As I come of age, more and more do I think about my vocation.. Or what God is calling me to do... As of yet, I don't believe that I am spiritually developed enough to properly discern my vocation, but I have a general idea (or at least, I think I do) of what God is calling me to do.
The only issue is that by virtue of the fact that I was born a bastard child, I would normally (if not for VII) be barred from the priesthood and many religious orders. Or in other words, I have a canonical impediment, by the fault of my mother and father that would prevent me from becoming a priest. Originally I had never really wanted to become a priest and actually distressed over the idea. Now that I realize I can't do that (or even be a part of a religious order) is eating away at my conscience. Everytime I read the words "illegitimate" or "bastard", it makes me feel useless. It makes me feel like I'm damned. Furthermore, it makes me want to hate my mother and father.. It is after all, entirely their fault and not mine that I have this canonical impediment. (Oh and no, they would never marry each other, so that is out of the question)
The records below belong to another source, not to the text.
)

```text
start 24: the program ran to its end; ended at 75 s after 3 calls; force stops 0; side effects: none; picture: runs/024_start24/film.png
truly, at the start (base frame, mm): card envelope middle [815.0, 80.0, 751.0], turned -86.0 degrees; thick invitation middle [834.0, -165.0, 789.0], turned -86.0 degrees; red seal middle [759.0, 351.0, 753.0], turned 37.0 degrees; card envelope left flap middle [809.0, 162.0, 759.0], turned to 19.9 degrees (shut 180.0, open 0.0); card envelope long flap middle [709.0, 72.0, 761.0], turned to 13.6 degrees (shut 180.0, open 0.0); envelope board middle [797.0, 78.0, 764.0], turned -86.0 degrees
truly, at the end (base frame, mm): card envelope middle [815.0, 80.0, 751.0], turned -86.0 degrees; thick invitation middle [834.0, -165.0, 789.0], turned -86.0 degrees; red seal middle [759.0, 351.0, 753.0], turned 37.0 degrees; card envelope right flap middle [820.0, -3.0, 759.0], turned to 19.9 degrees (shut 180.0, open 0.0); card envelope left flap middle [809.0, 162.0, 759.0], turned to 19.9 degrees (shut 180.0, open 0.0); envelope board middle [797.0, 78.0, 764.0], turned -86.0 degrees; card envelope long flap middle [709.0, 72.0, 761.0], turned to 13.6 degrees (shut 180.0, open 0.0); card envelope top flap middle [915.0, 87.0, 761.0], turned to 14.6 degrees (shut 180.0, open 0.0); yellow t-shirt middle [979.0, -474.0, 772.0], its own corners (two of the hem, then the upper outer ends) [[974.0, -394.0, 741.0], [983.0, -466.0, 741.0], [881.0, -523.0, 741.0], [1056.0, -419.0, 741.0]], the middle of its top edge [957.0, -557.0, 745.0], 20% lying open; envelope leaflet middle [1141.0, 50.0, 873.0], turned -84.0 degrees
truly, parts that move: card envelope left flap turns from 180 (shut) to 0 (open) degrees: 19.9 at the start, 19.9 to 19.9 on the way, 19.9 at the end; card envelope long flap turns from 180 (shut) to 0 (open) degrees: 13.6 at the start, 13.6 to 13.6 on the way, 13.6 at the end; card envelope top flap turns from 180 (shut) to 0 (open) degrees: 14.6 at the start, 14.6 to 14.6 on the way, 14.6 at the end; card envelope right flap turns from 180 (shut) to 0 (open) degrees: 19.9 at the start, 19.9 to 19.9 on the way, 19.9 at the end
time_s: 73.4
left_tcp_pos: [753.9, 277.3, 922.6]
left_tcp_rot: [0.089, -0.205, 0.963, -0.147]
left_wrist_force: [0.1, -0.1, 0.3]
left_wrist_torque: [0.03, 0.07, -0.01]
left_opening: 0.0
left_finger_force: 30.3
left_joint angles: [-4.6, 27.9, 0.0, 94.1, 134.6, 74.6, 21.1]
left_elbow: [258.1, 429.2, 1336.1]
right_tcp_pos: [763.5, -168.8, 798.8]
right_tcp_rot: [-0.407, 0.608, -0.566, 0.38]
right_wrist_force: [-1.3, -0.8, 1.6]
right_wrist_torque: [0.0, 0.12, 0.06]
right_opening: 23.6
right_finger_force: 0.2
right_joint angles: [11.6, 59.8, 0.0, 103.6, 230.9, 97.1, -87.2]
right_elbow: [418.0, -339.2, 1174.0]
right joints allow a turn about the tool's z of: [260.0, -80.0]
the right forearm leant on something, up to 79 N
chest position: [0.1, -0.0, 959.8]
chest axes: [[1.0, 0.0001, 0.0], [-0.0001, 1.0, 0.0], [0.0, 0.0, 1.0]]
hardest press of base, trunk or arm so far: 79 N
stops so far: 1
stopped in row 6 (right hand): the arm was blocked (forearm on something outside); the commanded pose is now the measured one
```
But of course there are other things like marriage.. Which I dread. As much as I like to think about marriage in general, I can't stand the thought of having to deal with children on a regular basis. In fact, even the idea of having a wife, as I find most women to be quite boring, is beyond the stretch of my horizon. To be quite honest, I don't find myself to be having any respect for most people as I usually get the impression that they don't respect me.
I feel as though now I know what it feels like for a ɧoɱosɛҳųαƖ who isn't a child rapist that wants to become a priest. They have a canonical impediment, through no fault of their own, that if they otherwise did not have they may be allowed into the priesthood.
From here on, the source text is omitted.